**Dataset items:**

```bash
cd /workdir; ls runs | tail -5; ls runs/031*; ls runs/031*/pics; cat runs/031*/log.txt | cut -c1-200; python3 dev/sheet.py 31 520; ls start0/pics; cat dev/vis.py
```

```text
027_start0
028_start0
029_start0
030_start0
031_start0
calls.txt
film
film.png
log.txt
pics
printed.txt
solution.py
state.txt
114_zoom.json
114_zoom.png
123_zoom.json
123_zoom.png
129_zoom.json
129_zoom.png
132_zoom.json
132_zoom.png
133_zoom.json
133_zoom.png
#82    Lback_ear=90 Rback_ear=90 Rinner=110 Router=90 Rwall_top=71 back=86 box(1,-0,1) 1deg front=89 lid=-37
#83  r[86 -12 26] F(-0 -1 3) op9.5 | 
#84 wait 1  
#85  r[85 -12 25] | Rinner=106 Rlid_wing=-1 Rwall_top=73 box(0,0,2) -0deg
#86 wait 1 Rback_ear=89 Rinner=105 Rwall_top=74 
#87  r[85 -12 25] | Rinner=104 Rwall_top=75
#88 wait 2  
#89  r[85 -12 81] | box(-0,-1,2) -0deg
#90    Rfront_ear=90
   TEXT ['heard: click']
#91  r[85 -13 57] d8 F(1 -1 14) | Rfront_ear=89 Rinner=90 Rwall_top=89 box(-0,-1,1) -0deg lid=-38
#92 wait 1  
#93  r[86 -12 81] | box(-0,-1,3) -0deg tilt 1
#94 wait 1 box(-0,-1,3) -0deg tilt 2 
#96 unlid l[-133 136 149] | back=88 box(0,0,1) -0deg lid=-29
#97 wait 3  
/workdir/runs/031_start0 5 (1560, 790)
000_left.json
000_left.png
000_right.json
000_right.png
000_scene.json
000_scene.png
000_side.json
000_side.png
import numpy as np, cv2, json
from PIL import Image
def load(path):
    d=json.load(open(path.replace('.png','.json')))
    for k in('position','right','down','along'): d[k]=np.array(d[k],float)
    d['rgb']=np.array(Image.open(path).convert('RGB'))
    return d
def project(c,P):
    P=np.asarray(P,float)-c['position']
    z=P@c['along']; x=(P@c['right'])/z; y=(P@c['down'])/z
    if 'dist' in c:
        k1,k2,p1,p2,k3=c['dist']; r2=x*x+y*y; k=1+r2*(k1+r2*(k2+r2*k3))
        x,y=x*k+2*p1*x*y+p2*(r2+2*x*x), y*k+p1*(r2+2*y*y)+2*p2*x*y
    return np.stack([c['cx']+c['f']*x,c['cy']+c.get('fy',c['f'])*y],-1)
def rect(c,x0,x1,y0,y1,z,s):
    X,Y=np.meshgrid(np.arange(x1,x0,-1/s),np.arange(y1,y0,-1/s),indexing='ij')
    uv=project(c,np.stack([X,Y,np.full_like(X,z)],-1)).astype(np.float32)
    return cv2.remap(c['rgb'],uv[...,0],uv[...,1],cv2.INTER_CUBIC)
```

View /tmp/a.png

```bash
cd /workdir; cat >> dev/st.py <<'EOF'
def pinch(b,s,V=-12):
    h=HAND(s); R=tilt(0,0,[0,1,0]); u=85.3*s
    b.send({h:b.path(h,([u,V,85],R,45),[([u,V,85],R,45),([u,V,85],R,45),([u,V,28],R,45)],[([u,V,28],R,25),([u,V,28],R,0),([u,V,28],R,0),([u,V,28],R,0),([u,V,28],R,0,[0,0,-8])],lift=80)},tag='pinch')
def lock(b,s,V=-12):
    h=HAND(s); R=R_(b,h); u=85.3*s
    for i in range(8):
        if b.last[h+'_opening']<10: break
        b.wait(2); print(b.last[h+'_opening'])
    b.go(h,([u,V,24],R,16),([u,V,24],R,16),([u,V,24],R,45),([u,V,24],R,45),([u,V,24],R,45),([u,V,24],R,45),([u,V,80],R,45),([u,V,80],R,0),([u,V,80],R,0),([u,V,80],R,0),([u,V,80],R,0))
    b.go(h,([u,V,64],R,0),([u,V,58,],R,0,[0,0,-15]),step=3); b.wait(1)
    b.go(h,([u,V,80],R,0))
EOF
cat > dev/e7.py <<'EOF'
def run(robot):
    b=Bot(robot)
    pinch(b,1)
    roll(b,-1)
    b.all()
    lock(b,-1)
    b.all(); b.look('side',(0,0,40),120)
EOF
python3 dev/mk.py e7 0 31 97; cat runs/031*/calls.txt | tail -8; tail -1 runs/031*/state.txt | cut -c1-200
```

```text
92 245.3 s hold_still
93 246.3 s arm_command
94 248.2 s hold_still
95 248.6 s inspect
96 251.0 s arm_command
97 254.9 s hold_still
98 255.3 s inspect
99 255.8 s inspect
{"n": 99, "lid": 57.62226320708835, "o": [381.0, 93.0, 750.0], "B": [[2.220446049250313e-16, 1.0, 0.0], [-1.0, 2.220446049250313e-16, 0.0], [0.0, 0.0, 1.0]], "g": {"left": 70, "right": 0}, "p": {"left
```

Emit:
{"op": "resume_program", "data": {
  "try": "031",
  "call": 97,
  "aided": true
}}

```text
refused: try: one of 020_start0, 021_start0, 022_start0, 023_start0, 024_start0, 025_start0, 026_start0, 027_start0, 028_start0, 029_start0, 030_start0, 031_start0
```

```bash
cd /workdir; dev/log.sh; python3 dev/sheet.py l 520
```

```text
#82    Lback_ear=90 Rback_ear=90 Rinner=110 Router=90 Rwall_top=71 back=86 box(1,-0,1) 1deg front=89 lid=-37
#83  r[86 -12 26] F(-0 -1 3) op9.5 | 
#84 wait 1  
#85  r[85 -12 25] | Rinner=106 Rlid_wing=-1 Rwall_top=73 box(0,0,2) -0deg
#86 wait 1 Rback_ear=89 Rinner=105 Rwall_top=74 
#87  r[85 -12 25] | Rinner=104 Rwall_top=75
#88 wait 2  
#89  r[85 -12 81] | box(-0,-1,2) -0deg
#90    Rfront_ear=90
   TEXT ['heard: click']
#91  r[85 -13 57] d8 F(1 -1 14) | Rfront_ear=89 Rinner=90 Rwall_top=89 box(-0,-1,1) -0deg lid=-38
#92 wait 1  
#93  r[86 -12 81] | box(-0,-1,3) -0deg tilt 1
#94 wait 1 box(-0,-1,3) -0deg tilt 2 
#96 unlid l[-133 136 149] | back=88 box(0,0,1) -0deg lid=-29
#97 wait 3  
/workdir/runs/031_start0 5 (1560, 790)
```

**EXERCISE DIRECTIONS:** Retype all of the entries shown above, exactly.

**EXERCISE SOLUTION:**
```bash
cd /workdir; ls runs | tail -5; ls runs/031*; ls runs/031*/pics; cat runs/031*/log.txt | cut -c1-200; python3 dev/sheet.py 31 520; ls start0/pics; cat dev/vis.py
```

```text
027_start0
028_start0
029_start0
030_start0
031_start0
calls.txt
film
film.png
log.txt
pics
printed.txt
solution.py
state.txt
114_zoom.json
114_zoom.png
123_zoom.json
123_zoom.png
129_zoom.json
129_zoom.png
132_zoom.json
132_zoom.png
133_zoom.json
133_zoom.png
#82    Lback_ear=90 Rback_ear=90 Rinner=110 Router=90 Rwall_top=71 back=86 box(1,-0,1) 1deg front=89 lid=-37
#83  r[86 -12 26] F(-0 -1 3) op9.5 | 
#84 wait 1  
#85  r[85 -12 25] | Rinner=106 Rlid_wing=-1 Rwall_top=73 box(0,0,2) -0deg
#86 wait 1 Rback_ear=89 Rinner=105 Rwall_top=74 
#87  r[85 -12 25] | Rinner=104 Rwall_top=75
#88 wait 2  
#89  r[85 -12 81] | box(-0,-1,2) -0deg
#90    Rfront_ear=90
   TEXT ['heard: click']
#91  r[85 -13 57] d8 F(1 -1 14) | Rfront_ear=89 Rinner=90 Rwall_top=89 box(-0,-1,1) -0deg lid=-38
#92 wait 1  
#93  r[86 -12 81] | box(-0,-1,3) -0deg tilt 1
#94 wait 1 box(-0,-1,3) -0deg tilt 2 
#96 unlid l[-133 136 149] | back=88 box(0,0,1) -0deg lid=-29
#97 wait 3  
/workdir/runs/031_start0 5 (1560, 790)
000_left.json
000_left.png
000_right.json
000_right.png
000_scene.json
000_scene.png
000_side.json
000_side.png
import numpy as np, cv2, json
from PIL import Image
def load(path):
    d=json.load(open(path.replace('.png','.json')))
    for k in('position','right','down','along'): d[k]=np.array(d[k],float)
    d['rgb']=np.array(Image.open(path).convert('RGB'))
    return d
def project(c,P):
    P=np.asarray(P,float)-c['position']
    z=P@c['along']; x=(P@c['right'])/z; y=(P@c['down'])/z
    if 'dist' in c:
        k1,k2,p1,p2,k3=c['dist']; r2=x*x+y*y; k=1+r2*(k1+r2*(k2+r2*k3))
        x,y=x*k+2*p1*x*y+p2*(r2+2*x*x), y*k+p1*(r2+2*y*y)+2*p2*x*y
    return np.stack([c['cx']+c['f']*x,c['cy']+c.get('fy',c['f'])*y],-1)
def rect(c,x0,x1,y0,y1,z,s):
    X,Y=np.meshgrid(np.arange(x1,x0,-1/s),np.arange(y1,y0,-1/s),indexing='ij')
    uv=project(c,np.stack([X,Y,np.full_like(X,z)],-1)).astype(np.float32)
    return cv2.remap(c['rgb'],uv[...,0],uv[...,1],cv2.INTER_CUBIC)
```

View /tmp/a.png

```bash
cd /workdir; cat >> dev/st.py <<'EOF'
def pinch(b,s,V=-12):
    h=HAND(s); R=tilt(0,0,[0,1,0]); u=85.3*s
    b.send({h:b.path(h,([u,V,85],R,45),[([u,V,85],R,45),([u,V,85],R,45),([u,V,28],R,45)],[([u,V,28],R,25),([u,V,28],R,0),([u,V,28],R,0),([u,V,28],R,0),([u,V,28],R,0,[0,0,-8])],lift=80)},tag='pinch')
def lock(b,s,V=-12):
    h=HAND(s); R=R_(b,h); u=85.3*s
    for i in range(8):
        if b.last[h+'_opening']<10: break
        b.wait(2); print(b.last[h+'_opening'])
    b.go(h,([u,V,24],R,16),([u,V,24],R,16),([u,V,24],R,45),([u,V,24],R,45),([u,V,24],R,45),([u,V,24],R,45),([u,V,80],R,45),([u,V,80],R,0),([u,V,80],R,0),([u,V,80],R,0),([u,V,80],R,0))
    b.go(h,([u,V,64],R,0),([u,V,58,],R,0,[0,0,-15]),step=3); b.wait(1)
    b.go(h,([u,V,80],R,0))
EOF
cat > dev/e7.py <<'EOF'
def run(robot):
    b=Bot(robot)
    pinch(b,1)
    roll(b,-1)
    b.all()
    lock(b,-1)
    b.all(); b.look('side',(0,0,40),120)
EOF
python3 dev/mk.py e7 0 31 97; cat runs/031*/calls.txt | tail -8; tail -1 runs/031*/state.txt | cut -c1-200
```

```text
92 245.3 s hold_still
93 246.3 s arm_command
94 248.2 s hold_still
95 248.6 s inspect
96 251.0 s arm_command
97 254.9 s hold_still
98 255.3 s inspect
99 255.8 s inspect
{"n": 99, "lid": 57.62226320708835, "o": [381.0, 93.0, 750.0], "B": [[2.220446049250313e-16, 1.0, 0.0], [-1.0, 2.220446049250313e-16, 0.0], [0.0, 0.0, 1.0]], "g": {"left": 70, "right": 0}, "p": {"left
```

Emit:
{"op": "resume_program", "data": {
  "try": "031",
  "call": 97,
  "aided": true
}}

```text
refused: try: one of 020_start0, 021_start0, 022_start0, 023_start0, 024_start0, 025_start0, 026_start0, 027_start0, 028_start0, 029_start0, 030_start0, 031_start0
```

```bash
cd /workdir; dev/log.sh; python3 dev/sheet.py l 520
```

```text
#82    Lback_ear=90 Rback_ear=90 Rinner=110 Router=90 Rwall_top=71 back=86 box(1,-0,1) 1deg front=89 lid=-37
#83  r[86 -12 26] F(-0 -1 3) op9.5 | 
#84 wait 1  
#85  r[85 -12 25] | Rinner=106 Rlid_wing=-1 Rwall_top=73 box(0,0,2) -0deg
#86 wait 1 Rback_ear=89 Rinner=105 Rwall_top=74 
#87  r[85 -12 25] | Rinner=104 Rwall_top=75
#88 wait 2  
#89  r[85 -12 81] | box(-0,-1,2) -0deg
#90    Rfront_ear=90
   TEXT ['heard: click']
#91  r[85 -13 57] d8 F(1 -1 14) | Rfront_ear=89 Rinner=90 Rwall_top=89 box(-0,-1,1) -0deg lid=-38
#92 wait 1  
#93  r[86 -12 81] | box(-0,-1,3) -0deg tilt 1
#94 wait 1 box(-0,-1,3) -0deg tilt 2 
#96 unlid l[-133 136 149] | back=88 box(0,0,1) -0deg lid=-29
#97 wait 3  
/workdir/runs/031_start0 5 (1560, 790)
```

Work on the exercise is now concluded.